Não se sabe se a pegada seria de um soldado romano que teria participado da construção da muralha ou de alguém que tenha deixado de prestar serviço militar e conservado as sandálias para trabalhar como pedreiro, diz hoje o jornal israelense Haaretz, citando o chefe das escavações, Arthur Segal.
Antes da descoberta, a única descoberta arqueológica semelhante foi encontrada na Muralha de Adriano, no Reino Unido.
O mistério que cerca a pegada descoberta no muro de Susita, construído por volta do século III a.C. e destruído por um terremoto em 749, reside no fato de os projetos de construção em Israel terem ficado a cargo de suas cidades, e os conquistadores romanos não participavam destas obras, informa o arqueólogo.
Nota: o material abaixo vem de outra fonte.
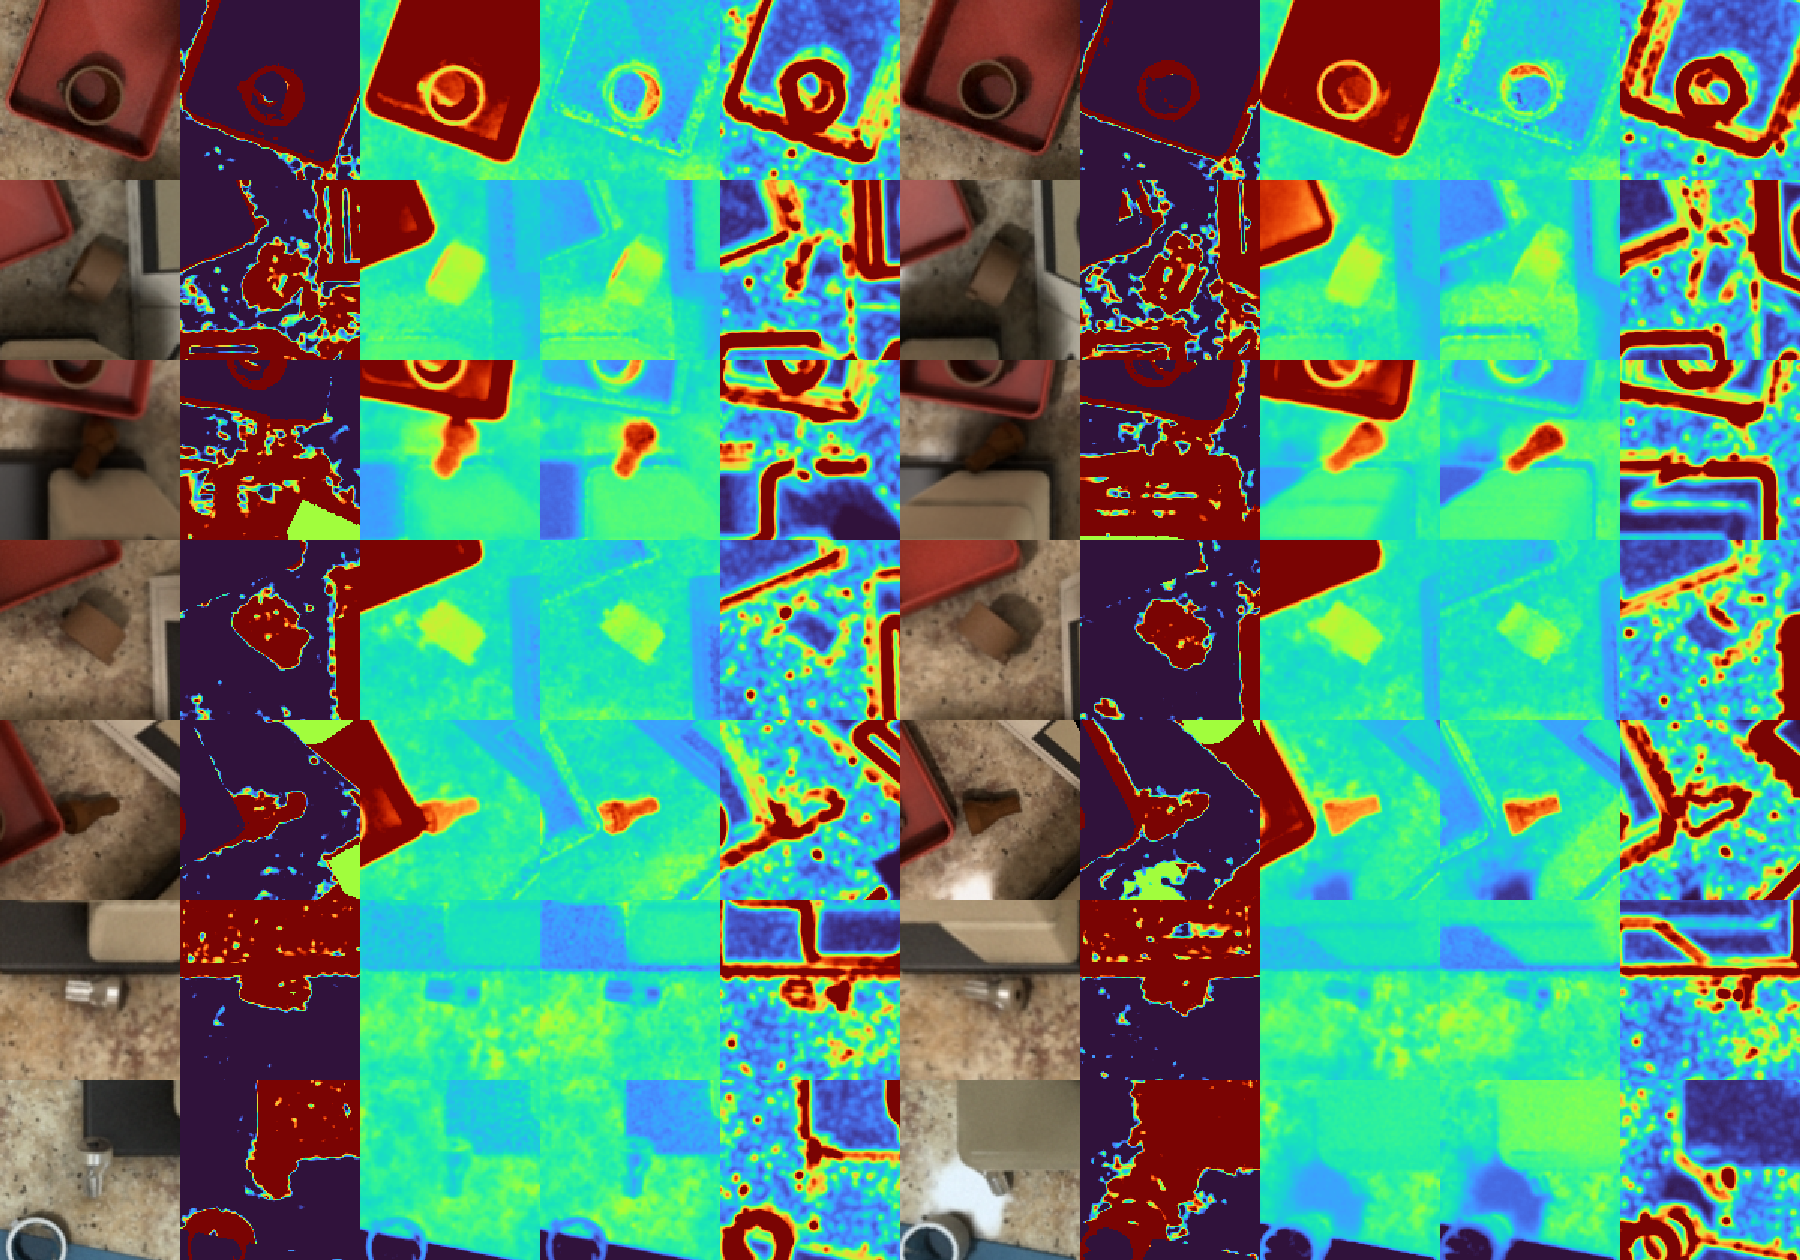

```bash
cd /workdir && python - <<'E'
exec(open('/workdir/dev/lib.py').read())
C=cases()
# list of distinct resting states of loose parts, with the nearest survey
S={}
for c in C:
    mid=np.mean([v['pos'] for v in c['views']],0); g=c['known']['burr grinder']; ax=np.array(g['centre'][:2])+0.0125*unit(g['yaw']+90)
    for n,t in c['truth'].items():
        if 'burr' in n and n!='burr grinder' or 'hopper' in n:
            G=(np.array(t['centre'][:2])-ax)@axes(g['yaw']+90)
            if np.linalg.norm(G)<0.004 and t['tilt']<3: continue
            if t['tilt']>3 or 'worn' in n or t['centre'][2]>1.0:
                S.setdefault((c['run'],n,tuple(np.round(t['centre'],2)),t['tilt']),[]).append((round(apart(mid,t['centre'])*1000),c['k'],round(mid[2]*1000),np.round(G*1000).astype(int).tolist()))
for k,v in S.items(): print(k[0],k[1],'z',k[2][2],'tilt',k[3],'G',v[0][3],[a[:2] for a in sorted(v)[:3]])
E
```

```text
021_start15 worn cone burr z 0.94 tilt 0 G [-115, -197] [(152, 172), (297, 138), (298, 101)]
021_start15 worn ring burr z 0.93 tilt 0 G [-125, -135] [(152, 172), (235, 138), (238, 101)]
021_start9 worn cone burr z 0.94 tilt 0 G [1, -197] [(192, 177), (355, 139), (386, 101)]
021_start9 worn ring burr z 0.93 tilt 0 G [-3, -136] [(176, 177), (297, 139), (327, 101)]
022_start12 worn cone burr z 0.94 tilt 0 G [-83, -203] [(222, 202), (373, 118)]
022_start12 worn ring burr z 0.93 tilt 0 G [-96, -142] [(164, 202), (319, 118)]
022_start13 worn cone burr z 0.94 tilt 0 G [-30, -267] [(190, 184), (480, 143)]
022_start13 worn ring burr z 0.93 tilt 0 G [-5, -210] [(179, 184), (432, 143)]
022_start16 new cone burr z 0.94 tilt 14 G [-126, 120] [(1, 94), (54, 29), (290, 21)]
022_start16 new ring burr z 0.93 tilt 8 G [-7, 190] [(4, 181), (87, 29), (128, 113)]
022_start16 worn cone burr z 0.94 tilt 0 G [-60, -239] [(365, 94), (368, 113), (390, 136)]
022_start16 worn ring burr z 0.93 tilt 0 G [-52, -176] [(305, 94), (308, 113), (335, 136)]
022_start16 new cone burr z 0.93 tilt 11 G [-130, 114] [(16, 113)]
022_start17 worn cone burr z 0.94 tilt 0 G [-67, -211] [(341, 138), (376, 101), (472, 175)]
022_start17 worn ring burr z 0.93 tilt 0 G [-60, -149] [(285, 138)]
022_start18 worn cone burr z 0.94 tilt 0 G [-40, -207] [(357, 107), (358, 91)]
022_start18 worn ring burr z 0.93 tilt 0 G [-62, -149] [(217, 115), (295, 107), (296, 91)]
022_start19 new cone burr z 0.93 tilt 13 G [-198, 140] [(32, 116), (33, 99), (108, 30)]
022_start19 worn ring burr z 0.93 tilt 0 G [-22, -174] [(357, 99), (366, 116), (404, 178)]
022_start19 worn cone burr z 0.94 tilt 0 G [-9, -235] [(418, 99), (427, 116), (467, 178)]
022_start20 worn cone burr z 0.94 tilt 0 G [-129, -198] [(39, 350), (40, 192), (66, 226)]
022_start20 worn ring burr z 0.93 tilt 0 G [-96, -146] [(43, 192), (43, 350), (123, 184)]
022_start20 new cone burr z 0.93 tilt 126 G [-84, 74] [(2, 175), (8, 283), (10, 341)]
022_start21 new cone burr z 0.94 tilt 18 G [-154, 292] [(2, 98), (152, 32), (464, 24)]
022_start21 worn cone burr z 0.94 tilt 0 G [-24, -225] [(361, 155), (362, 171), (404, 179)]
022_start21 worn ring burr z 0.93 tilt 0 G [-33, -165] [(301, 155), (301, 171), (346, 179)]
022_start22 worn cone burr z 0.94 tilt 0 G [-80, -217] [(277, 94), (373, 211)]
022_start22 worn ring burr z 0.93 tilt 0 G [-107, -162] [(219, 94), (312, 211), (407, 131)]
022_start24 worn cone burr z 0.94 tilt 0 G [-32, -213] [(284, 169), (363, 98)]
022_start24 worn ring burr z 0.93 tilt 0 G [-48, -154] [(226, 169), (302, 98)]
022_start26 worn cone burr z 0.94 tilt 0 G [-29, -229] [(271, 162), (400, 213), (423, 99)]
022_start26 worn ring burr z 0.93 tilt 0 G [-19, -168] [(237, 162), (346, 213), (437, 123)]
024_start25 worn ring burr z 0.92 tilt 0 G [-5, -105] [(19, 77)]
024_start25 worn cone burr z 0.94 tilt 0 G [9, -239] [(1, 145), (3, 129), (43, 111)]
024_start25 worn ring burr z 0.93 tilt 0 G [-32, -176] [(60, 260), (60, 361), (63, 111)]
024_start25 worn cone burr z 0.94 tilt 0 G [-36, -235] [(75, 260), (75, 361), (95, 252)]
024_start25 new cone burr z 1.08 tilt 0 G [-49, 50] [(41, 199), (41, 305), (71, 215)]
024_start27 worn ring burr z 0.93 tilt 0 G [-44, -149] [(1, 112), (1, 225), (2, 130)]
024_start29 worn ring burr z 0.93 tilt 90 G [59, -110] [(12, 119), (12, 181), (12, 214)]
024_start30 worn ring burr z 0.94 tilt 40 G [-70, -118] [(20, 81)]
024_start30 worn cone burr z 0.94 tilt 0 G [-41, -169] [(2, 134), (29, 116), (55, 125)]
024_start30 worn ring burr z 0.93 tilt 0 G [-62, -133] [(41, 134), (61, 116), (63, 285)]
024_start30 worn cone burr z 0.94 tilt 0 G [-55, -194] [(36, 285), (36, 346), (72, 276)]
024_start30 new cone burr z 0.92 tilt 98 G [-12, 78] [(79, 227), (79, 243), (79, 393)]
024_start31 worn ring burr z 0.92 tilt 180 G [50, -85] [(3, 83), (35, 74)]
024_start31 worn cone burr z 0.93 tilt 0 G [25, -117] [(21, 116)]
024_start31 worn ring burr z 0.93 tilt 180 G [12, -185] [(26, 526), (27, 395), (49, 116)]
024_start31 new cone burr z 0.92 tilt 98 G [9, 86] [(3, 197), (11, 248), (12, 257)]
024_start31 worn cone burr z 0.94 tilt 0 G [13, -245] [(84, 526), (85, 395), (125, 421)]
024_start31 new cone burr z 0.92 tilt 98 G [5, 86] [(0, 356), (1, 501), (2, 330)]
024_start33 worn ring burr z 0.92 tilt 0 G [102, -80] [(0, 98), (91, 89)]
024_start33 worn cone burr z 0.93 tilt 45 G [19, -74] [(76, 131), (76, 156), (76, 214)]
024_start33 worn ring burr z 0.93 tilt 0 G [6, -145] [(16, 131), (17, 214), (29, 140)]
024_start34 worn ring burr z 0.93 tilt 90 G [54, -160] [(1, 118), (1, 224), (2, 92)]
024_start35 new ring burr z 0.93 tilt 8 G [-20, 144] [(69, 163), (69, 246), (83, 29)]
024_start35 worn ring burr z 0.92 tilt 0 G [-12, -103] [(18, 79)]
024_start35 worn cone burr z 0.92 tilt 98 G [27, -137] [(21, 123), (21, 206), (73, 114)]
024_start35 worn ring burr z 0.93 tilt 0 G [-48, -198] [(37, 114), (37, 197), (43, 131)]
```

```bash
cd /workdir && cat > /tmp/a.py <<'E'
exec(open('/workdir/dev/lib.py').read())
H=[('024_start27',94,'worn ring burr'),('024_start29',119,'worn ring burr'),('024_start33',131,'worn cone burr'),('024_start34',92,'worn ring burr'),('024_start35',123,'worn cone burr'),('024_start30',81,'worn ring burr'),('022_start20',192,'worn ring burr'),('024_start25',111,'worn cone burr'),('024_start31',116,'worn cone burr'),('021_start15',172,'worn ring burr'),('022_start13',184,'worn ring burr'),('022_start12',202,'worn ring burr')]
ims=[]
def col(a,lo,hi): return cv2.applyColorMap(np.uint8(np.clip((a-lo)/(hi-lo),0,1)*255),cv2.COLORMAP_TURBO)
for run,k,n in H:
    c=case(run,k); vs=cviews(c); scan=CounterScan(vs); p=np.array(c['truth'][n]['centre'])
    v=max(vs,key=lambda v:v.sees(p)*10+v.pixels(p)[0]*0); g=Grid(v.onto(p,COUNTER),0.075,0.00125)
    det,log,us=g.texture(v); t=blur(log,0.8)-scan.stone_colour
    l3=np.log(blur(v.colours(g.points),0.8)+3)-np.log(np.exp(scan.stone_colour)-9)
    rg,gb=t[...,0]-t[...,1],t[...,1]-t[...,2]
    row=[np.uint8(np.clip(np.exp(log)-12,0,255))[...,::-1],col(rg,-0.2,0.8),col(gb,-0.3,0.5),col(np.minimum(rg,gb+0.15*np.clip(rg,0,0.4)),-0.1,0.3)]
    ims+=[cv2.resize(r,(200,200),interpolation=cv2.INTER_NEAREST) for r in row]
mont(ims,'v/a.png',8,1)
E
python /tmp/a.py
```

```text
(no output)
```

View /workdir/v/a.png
No ano passado, os arqueólogos descobriram uma inscrição feita por dois moradores de Susita que haviam completado o serviço militar. Isso levou os pesquisadores a cogitarem que este também poderia ser o caso da pessoa que deixou a pegada da sandália.
A pegada foi encontrada em escavações ao redor da fortificação romana que cercava a cidade. Os gregos batizaram a cidade como "Hippos" (Cavalo) pois ficava em cima de uma colina que é semelhante ao lombo do animal. Os romanos deram o nome aramaico de Susita, que também serve para nomear o animal, conservado no hebraico moderno "sus".
A maior parte das construções em Susita, provavelmente fundada pelo rei selêucida Antiochus Epifanes - aliado da Grécia e inimigo dos judeus daquela época -, data do período romano.